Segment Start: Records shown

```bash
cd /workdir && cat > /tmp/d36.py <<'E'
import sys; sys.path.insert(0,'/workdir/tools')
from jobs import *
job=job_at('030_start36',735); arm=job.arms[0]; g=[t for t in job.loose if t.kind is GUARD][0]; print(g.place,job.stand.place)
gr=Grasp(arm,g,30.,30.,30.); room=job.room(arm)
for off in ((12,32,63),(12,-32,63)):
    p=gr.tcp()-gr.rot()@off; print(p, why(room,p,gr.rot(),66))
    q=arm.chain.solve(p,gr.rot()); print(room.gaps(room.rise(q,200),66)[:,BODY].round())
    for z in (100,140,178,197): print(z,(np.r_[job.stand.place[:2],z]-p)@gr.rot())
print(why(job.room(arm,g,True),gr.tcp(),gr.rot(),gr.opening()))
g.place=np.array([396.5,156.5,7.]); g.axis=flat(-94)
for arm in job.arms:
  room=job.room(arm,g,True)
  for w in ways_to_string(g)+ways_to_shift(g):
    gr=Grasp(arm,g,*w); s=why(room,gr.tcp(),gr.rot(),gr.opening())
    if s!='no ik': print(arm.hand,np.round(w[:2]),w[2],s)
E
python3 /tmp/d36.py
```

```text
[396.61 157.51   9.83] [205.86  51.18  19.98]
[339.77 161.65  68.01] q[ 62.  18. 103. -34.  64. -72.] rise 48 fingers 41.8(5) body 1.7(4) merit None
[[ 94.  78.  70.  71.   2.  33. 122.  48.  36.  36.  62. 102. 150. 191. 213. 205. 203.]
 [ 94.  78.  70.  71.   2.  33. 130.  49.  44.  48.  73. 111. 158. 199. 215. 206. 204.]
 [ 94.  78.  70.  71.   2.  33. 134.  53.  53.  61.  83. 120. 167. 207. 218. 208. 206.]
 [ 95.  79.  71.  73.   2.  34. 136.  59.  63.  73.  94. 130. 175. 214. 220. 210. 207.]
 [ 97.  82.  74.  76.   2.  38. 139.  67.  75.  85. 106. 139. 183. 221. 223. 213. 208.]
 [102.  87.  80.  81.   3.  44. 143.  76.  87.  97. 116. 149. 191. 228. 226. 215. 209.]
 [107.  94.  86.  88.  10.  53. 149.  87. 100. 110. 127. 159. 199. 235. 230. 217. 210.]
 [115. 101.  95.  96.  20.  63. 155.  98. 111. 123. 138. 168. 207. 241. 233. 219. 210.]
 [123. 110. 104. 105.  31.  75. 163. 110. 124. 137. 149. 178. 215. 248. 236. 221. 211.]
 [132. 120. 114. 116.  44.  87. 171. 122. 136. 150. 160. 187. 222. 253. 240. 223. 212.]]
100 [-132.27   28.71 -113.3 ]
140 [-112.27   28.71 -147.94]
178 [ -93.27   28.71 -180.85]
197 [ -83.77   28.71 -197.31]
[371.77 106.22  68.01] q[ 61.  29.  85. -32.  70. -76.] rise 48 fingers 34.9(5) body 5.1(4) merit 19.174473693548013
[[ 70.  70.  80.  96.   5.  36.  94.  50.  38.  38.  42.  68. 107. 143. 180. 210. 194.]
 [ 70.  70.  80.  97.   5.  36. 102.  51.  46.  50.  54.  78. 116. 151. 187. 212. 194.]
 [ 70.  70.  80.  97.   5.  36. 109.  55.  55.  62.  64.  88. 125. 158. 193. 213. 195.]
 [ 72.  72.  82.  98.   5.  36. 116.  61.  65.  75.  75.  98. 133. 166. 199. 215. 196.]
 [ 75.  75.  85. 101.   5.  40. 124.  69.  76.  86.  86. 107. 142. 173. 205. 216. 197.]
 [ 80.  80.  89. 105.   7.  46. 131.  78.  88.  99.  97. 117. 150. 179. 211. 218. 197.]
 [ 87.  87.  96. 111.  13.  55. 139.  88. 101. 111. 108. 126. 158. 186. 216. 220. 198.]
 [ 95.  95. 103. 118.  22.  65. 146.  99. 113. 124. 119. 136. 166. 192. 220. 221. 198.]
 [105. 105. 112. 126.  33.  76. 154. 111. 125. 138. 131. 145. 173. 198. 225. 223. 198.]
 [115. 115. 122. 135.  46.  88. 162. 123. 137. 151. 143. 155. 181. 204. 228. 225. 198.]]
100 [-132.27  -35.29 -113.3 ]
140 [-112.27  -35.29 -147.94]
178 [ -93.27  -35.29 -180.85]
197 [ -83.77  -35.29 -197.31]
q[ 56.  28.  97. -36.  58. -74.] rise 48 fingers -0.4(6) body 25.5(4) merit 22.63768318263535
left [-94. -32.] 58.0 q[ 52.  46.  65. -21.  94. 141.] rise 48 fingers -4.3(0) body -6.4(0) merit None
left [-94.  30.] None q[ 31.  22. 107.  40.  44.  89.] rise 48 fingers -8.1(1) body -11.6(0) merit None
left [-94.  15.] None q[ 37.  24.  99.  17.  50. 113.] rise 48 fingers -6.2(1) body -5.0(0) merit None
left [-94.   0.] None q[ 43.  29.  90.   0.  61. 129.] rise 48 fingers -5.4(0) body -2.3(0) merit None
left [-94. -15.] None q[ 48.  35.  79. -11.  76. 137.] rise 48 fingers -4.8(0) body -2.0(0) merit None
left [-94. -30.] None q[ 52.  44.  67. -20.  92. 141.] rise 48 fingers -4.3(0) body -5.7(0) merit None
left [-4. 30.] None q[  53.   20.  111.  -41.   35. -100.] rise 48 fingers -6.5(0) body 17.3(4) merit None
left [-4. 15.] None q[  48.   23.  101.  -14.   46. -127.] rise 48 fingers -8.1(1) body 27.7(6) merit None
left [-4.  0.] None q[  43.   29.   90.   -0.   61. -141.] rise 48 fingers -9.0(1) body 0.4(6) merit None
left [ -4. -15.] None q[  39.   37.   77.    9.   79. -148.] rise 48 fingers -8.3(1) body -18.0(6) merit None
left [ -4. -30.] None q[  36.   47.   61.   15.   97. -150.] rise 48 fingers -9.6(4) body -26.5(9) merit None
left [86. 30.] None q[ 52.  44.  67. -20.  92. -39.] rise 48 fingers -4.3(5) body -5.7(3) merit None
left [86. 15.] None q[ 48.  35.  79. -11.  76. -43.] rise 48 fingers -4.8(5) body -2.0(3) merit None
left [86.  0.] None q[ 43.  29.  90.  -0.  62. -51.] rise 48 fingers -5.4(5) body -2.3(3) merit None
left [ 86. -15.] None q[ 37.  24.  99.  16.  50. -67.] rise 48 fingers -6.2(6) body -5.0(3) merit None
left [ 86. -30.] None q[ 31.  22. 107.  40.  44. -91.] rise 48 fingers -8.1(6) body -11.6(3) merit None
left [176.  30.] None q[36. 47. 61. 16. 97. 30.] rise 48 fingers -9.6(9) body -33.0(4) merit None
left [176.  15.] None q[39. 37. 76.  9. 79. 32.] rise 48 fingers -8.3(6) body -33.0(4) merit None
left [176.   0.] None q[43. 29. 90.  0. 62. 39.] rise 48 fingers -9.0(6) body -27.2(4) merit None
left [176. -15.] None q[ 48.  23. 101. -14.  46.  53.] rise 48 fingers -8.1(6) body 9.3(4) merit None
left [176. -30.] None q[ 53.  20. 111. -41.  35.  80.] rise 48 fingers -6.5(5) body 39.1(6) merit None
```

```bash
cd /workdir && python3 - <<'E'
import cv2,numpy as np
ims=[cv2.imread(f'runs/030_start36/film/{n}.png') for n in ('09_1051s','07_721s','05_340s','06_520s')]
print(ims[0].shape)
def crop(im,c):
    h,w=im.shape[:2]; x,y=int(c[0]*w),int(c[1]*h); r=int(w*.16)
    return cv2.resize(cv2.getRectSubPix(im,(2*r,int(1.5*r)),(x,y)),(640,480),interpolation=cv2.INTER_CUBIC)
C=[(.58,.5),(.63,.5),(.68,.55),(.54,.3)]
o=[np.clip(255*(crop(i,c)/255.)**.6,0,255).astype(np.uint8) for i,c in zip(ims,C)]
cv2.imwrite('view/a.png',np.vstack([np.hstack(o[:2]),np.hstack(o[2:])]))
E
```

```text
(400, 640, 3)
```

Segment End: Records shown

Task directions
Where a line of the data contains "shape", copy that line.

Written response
print(ims[0].shape)
    h,w=im.shape[:2]; x,y=int(c[0]*w),int(c[1]*h); r=int(w*.16)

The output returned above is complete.